Best Disney Animated, Manjit Jhita

The 5 Best Disney Animated Features

You are able to either see it as a sign of increasing creative bankruptcy, is actually not totally clear what else there is certainly to see it as. Although if the new versions can be as good as or (hopefully) better still than Favreau and Branagh’s renditions (and Disney’s trend toward hiring honored independent directors as copy writers is unquestionably an interesting unanticipated twist), perhaps we’ll be forced to eat our words.

But if our company is a little wary of this live-action, CG-infused future, it’s because we have so much love for numerous 2D, often hand-drawn animations that Disney are now revisiting. So to mark the release of “The Jungle Book” and remind you just how great original units of so many of these soon-to-be-remade stories are, here’s manjit jhita sharing personal ranking of the top 5 Disney animations of all time.
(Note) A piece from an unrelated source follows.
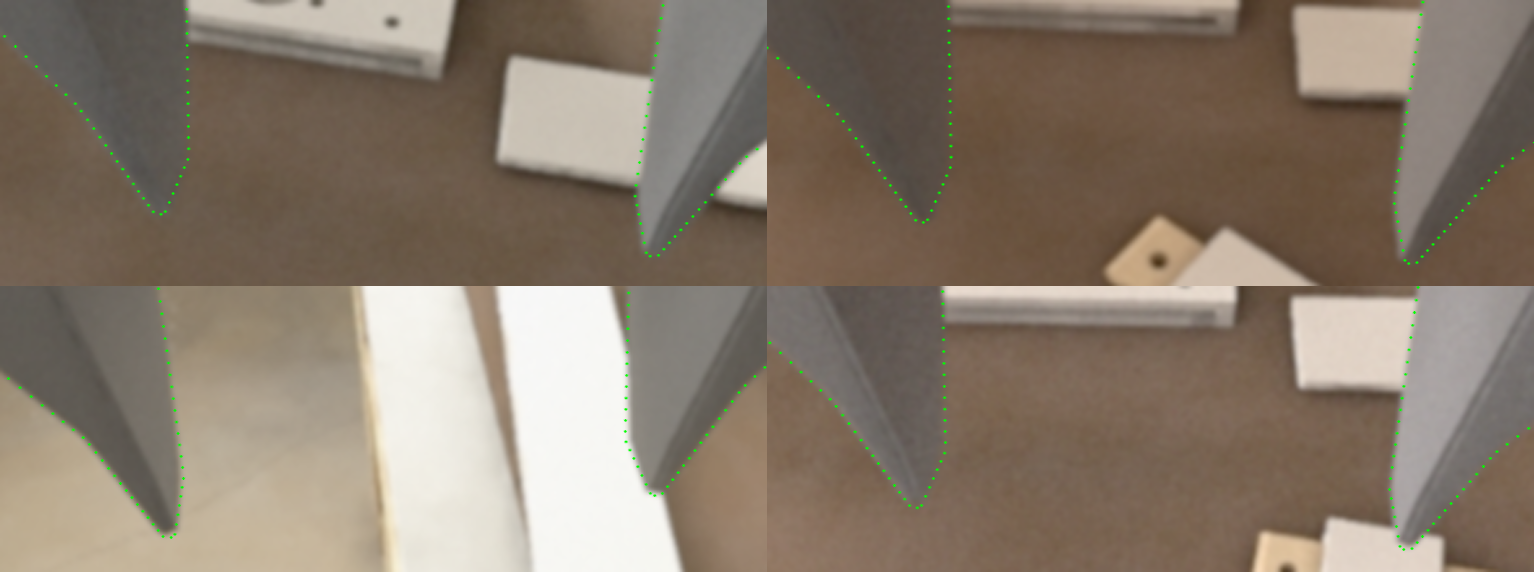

We understand discover little that raises equipment among cine-literate adults more than a listing of kids/family films (here’s our Miyazaki feature and our Pixar feature for comparison), and there are certainly some inclusions and exeptions that are likely to raise hackles. But please believe we’re not seeking to “destroy” any “childhoods” here. This is merely to celebrate what we imagine are, without regard to nostalgia, the best good examples of Disney’s signature genre and justify the plus of joy-tears shed during the research with this feature.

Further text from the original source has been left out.